As we have had occasion to observe in the past, “[i]t is important to recognize the difference between disposing of a case on a 12(b)(6) motion and resolving the case later in the proceedings, for example by summary judgment.” Chance v. Armstrong, 143 F.3d 698, 701 (2d Cir.1998). Moreover, a plaintiff may allege facts suggestive enough to warrant discovery, even where those facts alone would not establish a cause of action for defamation. See Stukuls v. New York, 42 N.Y.2d 272, 397 N.Y.S.2d 740, 746, 366 N.E.2d 829 (1977) (finding that while plaintiff's allegations did not yet clearly demonstrate viable cause of action for defamation or defeat qualified privilege, “it cannot be said in advance of discovery that [plaintiff] will not be able to raise an issue of fact”).
Given these principles and the procedural posture of this case, the district court's dismissal of Boyd's complaint was improper. An employer cannot use the qualified privilege to prevent a defamed employee from using the litigation process to seek evidence of the employer's bad faith where the employer controlled all relevant information yet failed to consult it before making unfounded accusations. Having failed to avail itself of this exclusive information, Nationwide cannot avail itself of the qualified privilege.

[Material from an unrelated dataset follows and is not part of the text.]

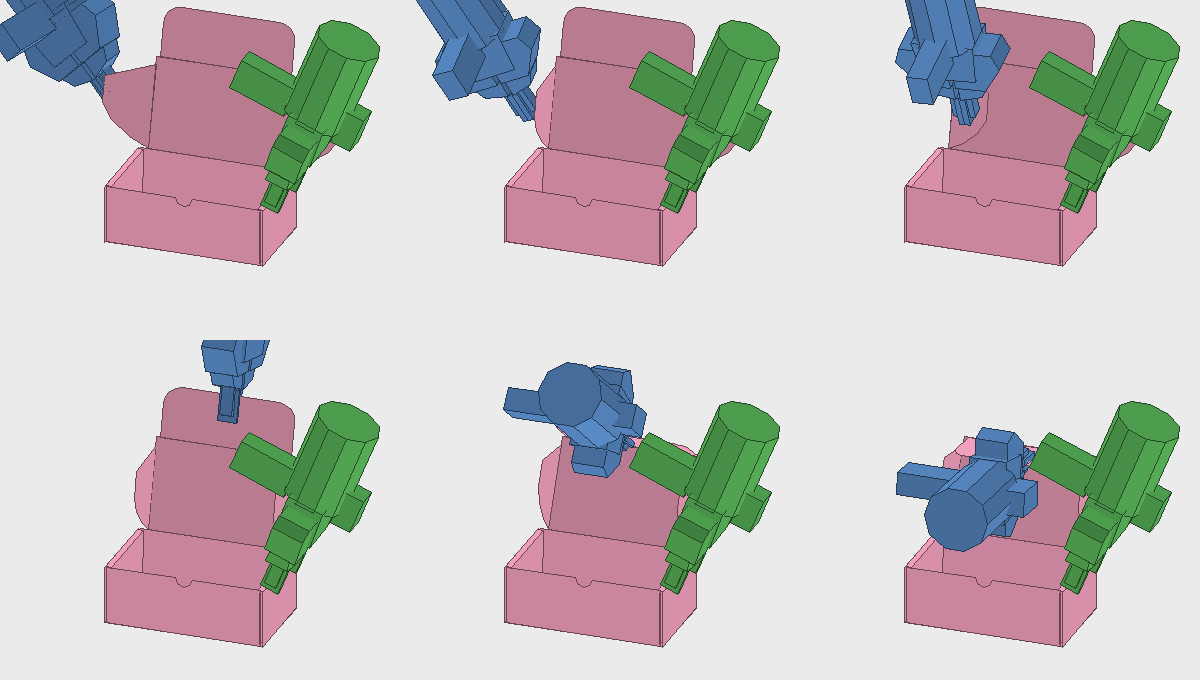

Our holding today is narrow, mindful of the need to protect the ability of citizens to complain to the police but also mindful of the cost that irresponsible and defamatory statements impose on individuals. The judgment of the district court is reversed.
1. The allegation does not appear in Boyd's complaint but was nonetheless considered by the district court after Boyd moved for leave to replead.
2. Allegations of malice are not ordinarily part of the plaintiff's initial pleading burden. See Yowe v. New Hampshire Ins. Co., 14 A.D.2d 633, 218 N.Y.S.2d 198 (3d Dept 1961). But cf. New York Times Co. v. Sullivan, 376 U.S. 254, 283, 84 S.Ct. 710, 11 L.Ed.2d 686 (1964) (holding that plaintiffs who are public figures must prove actual malice). Boyd argued during the hearing in district court that the privilege applied but that Nationwide abused it. For the purposes of this appeal, we assume without deciding that the district court properly considered plaintiff's allegations of malice on a Rule 12(b)(6) motion.